3 years, 3 months ago - kuljit chuhan

"even the concept of a timeline might be new, so something intuitive will be best" in which case any of the pro or semi-pro software will not be user-friendly unless your group want to deal with a bit of a learning curve. Even shotcut needs some work! I suggest use Canva ? V quick to get to grips with. If later they want to go more advanced they can then go for the fancier stuff.

3 years, 3 months ago - Marlom Tander

I've tried it, and when i upgrade my editing machine I am getting it.

But it's a beast - if your machine doesn't meet min spec, don't get your hopes up.

Good article : https://www.pugetsystems.com/recommended/Recommended-Systems-for-DaVinci-Resolve-187/Hardware-Recommendations

3 years, 3 months ago - Paul W Franklin

I'm going to try DV.
I've used Adobe for the last few years, and because I'm not a big business and don't use it much (or need the full package), each year I talk them into giving me a lower price. But every year they bump it back up to £50pm, and this time I tried to cancel, and they said I'd have to pay for the rest of the year. So screw them, I'm cancelling my card and moving to DV.

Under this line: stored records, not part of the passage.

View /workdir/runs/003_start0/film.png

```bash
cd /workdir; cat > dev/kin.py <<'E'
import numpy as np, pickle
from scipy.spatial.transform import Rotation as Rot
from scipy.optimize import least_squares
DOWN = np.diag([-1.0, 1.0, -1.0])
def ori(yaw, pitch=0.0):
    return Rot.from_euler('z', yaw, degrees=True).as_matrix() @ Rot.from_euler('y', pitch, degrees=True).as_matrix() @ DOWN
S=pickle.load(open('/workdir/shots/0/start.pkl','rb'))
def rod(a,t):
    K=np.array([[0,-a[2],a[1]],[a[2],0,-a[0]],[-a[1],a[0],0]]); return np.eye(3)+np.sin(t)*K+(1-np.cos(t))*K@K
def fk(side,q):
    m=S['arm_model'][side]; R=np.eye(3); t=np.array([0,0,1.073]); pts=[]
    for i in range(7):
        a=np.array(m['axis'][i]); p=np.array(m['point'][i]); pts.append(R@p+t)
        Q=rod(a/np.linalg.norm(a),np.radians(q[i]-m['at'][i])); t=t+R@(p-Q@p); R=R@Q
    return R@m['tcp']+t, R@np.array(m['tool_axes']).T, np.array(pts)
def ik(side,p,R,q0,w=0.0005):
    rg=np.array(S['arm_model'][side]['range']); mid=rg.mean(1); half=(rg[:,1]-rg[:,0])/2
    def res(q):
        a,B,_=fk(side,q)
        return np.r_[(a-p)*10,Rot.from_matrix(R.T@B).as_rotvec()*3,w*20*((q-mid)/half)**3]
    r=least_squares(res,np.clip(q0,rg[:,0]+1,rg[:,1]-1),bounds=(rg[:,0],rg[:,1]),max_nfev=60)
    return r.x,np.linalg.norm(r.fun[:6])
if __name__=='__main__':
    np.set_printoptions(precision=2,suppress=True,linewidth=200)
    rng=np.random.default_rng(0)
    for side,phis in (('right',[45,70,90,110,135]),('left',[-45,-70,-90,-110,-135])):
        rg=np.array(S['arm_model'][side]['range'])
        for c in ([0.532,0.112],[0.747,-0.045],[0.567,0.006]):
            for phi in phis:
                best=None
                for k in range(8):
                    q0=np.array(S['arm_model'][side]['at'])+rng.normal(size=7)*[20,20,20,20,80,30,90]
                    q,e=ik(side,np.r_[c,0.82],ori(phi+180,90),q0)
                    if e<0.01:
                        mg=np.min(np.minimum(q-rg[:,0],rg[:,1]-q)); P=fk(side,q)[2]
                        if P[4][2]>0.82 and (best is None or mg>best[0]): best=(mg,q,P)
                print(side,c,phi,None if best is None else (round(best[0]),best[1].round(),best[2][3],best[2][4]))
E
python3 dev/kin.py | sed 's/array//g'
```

3 years, 3 months ago - Darren Brade

One of the other nice things about DV is that it's free and if you want the paid-for features, it's a one-off fee (or free with certain Black Magic hardware), and seems to cover all future upgrades

3 years, 3 months ago - Howard Silver

DaVinci has an intimidating learning curve. If you stick to the Cuts page it would be more manageable for people new to editing. I use FCP for editing and Resolve for color work. I think a phone app like LumaFusion might be more intuitive. I'm guessing many of the scientists will be shooting with phones. Or iMovie. Can do a lot on either of those.

3 years, 3 months ago - Paul Randles

Hi Susi, as somebody has mentioned already, I would stick to the Cut Tab on DaVin for very straightforward editing, a great work flow and easy to export platform. Search for 'Video editing in DaVinci Resolve: Beginner to Advanced' by Louay Zambarakji - one of the best teacher's for editing - his chapter on the cut page is very helpful.